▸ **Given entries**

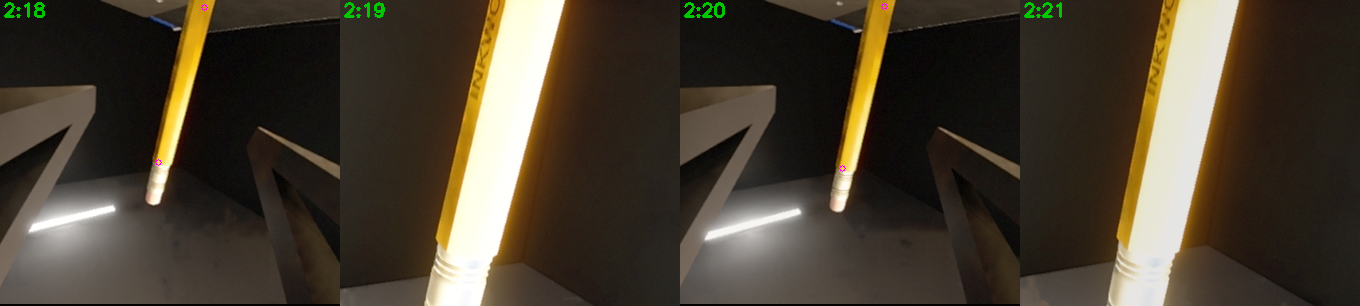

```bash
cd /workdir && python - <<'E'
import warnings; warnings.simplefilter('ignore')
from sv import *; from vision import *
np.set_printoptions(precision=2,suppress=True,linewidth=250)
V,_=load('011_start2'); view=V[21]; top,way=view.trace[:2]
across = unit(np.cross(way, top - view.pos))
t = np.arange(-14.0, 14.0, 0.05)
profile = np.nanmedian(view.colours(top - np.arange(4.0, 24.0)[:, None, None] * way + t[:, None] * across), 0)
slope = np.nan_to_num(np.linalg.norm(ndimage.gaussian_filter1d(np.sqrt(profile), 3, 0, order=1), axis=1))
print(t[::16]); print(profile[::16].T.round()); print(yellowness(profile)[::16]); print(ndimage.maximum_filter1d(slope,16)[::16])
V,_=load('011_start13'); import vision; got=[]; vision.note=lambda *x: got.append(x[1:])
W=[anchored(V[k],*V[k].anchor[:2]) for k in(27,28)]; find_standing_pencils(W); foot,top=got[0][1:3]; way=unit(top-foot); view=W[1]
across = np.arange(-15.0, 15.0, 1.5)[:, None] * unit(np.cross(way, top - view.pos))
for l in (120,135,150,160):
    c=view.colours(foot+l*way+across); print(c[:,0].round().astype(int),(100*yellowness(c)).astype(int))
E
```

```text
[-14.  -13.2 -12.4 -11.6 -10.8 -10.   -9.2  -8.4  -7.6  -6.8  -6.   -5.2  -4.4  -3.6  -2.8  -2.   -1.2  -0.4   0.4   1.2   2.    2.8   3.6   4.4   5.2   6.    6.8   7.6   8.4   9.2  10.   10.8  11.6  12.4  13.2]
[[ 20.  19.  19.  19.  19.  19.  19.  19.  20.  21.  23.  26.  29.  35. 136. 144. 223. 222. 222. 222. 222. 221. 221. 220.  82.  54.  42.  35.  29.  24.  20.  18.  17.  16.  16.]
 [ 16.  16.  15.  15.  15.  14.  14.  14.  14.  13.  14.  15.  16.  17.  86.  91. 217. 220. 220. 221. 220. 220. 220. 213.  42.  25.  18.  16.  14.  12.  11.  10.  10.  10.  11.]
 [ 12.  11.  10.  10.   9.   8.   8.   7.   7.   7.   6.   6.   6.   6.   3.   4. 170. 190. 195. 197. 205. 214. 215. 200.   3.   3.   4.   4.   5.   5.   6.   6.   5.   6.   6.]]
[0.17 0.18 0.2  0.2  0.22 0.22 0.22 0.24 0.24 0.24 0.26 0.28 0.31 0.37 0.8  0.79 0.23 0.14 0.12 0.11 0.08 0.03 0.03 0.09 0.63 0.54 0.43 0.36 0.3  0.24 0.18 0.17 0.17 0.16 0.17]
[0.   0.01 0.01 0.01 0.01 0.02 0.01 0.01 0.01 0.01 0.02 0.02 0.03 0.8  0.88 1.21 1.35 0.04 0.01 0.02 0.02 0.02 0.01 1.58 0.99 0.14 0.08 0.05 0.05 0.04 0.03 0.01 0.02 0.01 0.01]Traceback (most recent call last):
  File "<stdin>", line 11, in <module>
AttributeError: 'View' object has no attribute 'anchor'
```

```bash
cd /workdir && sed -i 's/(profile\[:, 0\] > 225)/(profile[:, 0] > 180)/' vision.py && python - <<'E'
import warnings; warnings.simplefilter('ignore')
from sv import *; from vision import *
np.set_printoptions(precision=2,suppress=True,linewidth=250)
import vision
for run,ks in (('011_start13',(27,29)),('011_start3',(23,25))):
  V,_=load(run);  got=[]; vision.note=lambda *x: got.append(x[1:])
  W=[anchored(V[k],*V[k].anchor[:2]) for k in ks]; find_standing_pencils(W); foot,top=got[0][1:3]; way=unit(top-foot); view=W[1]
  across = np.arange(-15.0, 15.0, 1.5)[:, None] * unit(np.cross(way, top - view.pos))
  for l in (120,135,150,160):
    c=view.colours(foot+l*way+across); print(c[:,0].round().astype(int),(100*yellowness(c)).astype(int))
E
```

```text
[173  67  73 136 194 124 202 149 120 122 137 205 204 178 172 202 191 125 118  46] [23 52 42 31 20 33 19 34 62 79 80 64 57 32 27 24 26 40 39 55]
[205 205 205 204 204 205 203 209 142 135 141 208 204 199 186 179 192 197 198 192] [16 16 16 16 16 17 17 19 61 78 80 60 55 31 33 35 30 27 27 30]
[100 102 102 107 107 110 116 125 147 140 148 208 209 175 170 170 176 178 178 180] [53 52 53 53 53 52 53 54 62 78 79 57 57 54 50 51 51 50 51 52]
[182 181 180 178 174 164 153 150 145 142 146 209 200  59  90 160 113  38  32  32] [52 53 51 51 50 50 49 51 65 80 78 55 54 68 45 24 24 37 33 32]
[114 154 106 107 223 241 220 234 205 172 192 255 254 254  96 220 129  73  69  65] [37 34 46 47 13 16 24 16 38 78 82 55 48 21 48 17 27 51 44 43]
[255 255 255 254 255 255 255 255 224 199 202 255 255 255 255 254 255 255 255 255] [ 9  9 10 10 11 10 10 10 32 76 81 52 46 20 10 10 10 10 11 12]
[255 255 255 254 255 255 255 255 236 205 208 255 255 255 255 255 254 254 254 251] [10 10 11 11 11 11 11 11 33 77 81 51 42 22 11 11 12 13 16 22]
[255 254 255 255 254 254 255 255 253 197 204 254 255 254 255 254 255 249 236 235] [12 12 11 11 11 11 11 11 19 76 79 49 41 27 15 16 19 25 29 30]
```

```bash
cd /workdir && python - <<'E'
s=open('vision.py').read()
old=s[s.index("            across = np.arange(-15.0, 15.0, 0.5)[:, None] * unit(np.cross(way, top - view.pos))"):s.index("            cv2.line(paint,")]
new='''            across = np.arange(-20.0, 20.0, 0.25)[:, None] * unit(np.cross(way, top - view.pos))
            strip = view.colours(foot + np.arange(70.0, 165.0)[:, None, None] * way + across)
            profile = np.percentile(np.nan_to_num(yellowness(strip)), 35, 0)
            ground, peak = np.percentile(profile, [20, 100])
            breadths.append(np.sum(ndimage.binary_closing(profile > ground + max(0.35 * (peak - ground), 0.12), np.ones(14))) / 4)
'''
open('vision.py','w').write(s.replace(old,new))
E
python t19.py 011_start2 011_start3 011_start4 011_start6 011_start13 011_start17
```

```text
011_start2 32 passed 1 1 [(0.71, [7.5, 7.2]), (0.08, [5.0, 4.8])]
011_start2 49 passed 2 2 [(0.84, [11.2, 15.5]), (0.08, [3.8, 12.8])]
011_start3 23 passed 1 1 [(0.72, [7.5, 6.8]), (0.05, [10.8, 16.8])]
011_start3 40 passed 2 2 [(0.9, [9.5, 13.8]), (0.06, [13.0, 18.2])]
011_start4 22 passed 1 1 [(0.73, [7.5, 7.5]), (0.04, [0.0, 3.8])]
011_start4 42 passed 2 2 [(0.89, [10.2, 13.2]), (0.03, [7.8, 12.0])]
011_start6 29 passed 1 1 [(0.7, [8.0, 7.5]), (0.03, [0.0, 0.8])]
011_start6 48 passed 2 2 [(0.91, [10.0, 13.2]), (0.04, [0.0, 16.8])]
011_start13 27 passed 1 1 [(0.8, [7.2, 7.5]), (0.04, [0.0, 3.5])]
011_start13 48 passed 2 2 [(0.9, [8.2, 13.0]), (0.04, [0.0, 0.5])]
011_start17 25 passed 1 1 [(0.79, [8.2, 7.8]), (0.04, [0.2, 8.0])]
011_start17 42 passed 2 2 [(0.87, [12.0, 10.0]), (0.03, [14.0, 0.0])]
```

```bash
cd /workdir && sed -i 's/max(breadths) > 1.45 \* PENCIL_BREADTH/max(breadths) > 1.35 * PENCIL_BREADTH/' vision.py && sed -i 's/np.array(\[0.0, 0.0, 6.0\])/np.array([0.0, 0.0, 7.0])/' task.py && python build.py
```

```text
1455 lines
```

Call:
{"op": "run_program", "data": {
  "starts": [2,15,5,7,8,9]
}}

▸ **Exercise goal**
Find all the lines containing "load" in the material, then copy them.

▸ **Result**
V,_=load('011_start2'); view=V[21]; top,way=view.trace[:2]
V,_=load('011_start13'); import vision; got=[]; vision.note=lambda *x: got.append(x[1:])
  V,_=load(run);  got=[]; vision.note=lambda *x: got.append(x[1:])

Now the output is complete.